「私が大人になりすぎて」すずめの戸締まり RKさんの映画レビュー(感想・評価)
私が大人になりすぎて
映像や音楽は素晴らしかったです。
没頭してしまうくらい、素敵な世界観でした。
肝心のストーリーは伝えたいことが多すぎて、最終的何を伝えたかったのかなと考えています。
正直、『初めて恋を知った少女の成長を描きたいけど、それだけでは大衆受けしなさそうなので、アドベンチャー要素を足しました』という印象を受けました。

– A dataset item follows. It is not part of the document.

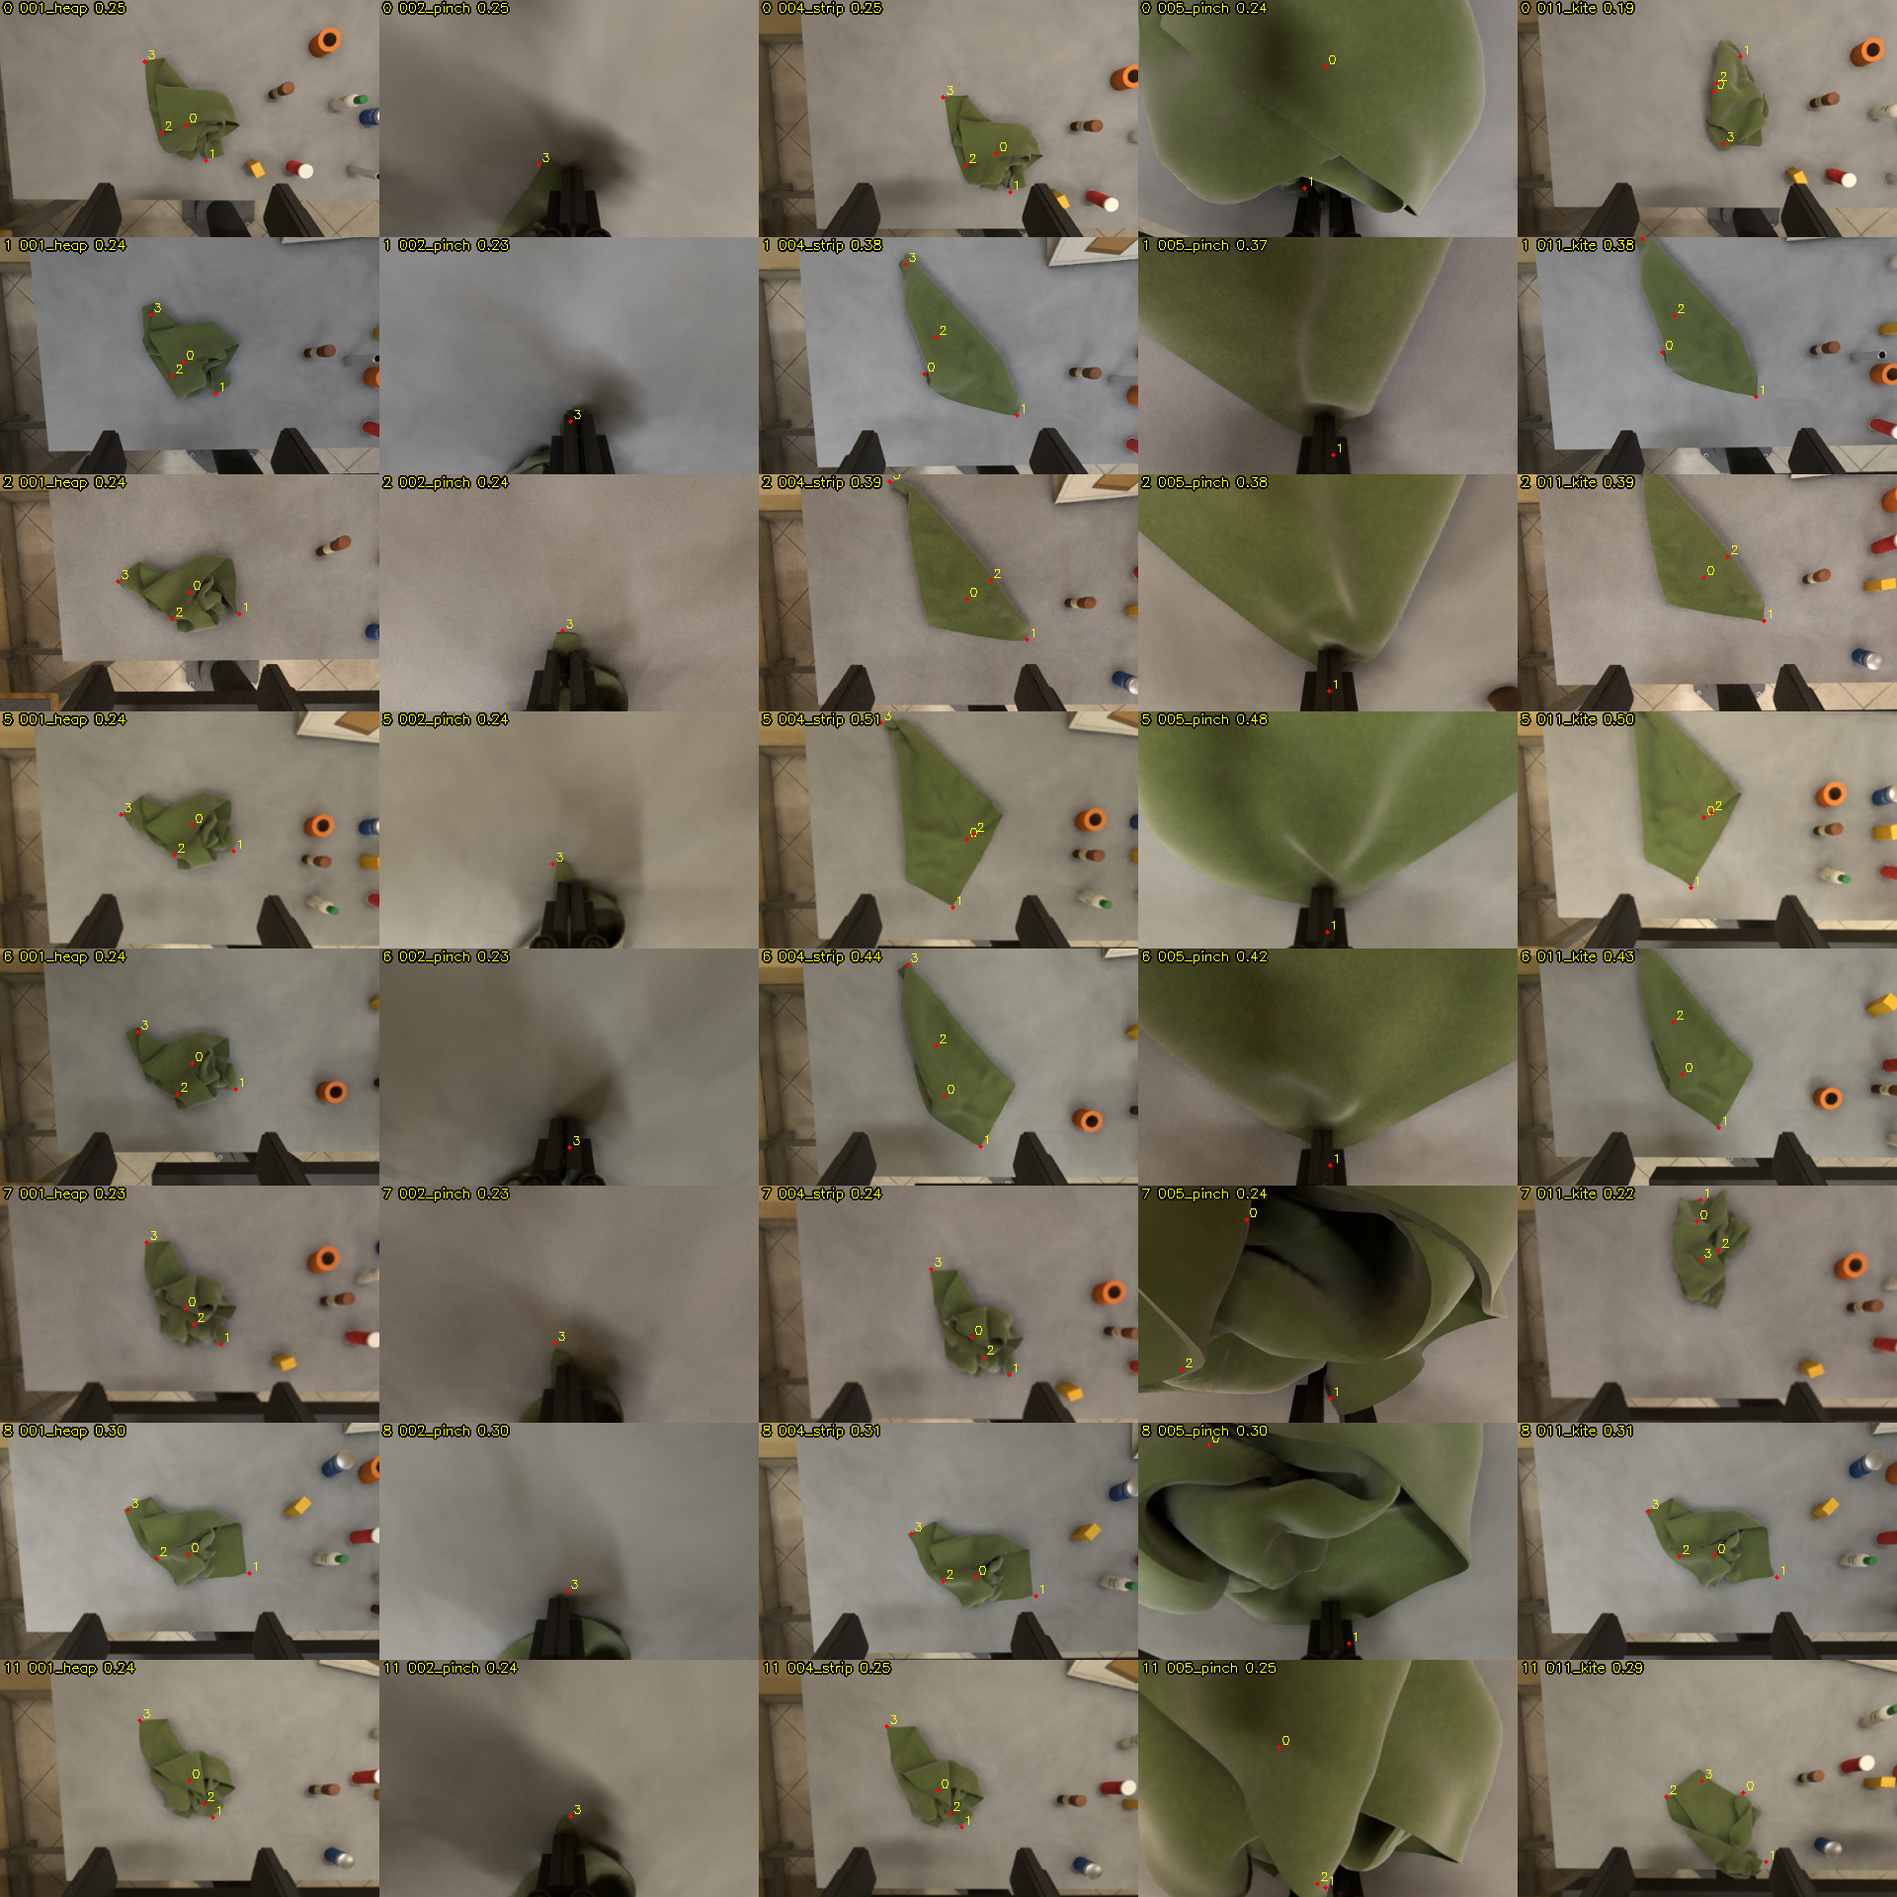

このアドベンチャー要素に問題があり、映画全体を浅くしています。
•なぜミミズなのか
•なぜ要石は猫なのか
•サダイジンとダイジンはどういう経緯で要石になったのか
•なぜサダイジンも要石の役割を離れたのか…要石は自由に動けるの…?あれダイジンはなぜ…?
•常世が荒れたのは要石達が持場を離れたからなのか
と挙げればきりがないですが、主人公も疑問を持たずすんなりと受け入れてしまうため、特に説明もなくアドベンチャーが8割を占める物語は進行していきます。
おそらく色んな年代の女性と少女の成長を描くため、アドベンチャーの背景は省かれてしまったのかなと思われます。
これに恋愛を絡めるから厄介で、主人公は恋愛を優先して、要石であるダイジンを粗雑に扱います。
要石は戸締師にとって重要な存在、お互い尊重しなくてはならないパートナー的な存在のはず。ところが主人公は自分の好きな人に呪いをかけた、元要石ダイジンに心ない言葉をかけます。何年も要石にされてたダイジンにもっと寄り添って欲しかった…。
この行動で『とても大切なことをやっている』と話していた主人公の戸締師への思いも、好きな人によく思われたかっただけなの?と意思の浅さを感じさせます。
恋は盲目ということでしょうか?
キャラクターの設定も変に現実味を帯びさせようとした結果、現実感がなくなっています。
•戸締師だけでは生計がたてられないから、教師を目指す主人公の想い人、草太。
→この設定は必要でした?教師になったら戸締師の仕事する時間取れないような…教師って有休取りにくいですよね?休日も部活の練習とかあるかもですよね?
せめて、大学教授や研究者を目指してくれ。
•椅子になった草太は教員採用試験の2次に参加できなかった。
→人間の姿でも長髪大丈夫なの?友人も髪の色とピアスの穴隠せたのかな?
最近の教員採用試験は自由度高めなのか…
主人公と草太は最終的に相思相愛だったみたいですが、4日くらいしか過ごしてないし、何があったのでしょうか。リアリティーショーと同じでカメラが回っていないところで色んな物語が生まれていたというこでしょうか…。
お互い一目惚れっぽいのですが、恋ってこんなものだったのかな、大人になりすぎて思い出せない。
タマキさん(育ての親)の心の内の葛藤や主人公の幼少期の回想は良かったです。
私が大人になりすぎて親目線の内容にしか感情移入できなかったことが原因かもしれません。
今の私にはついていけませんでした。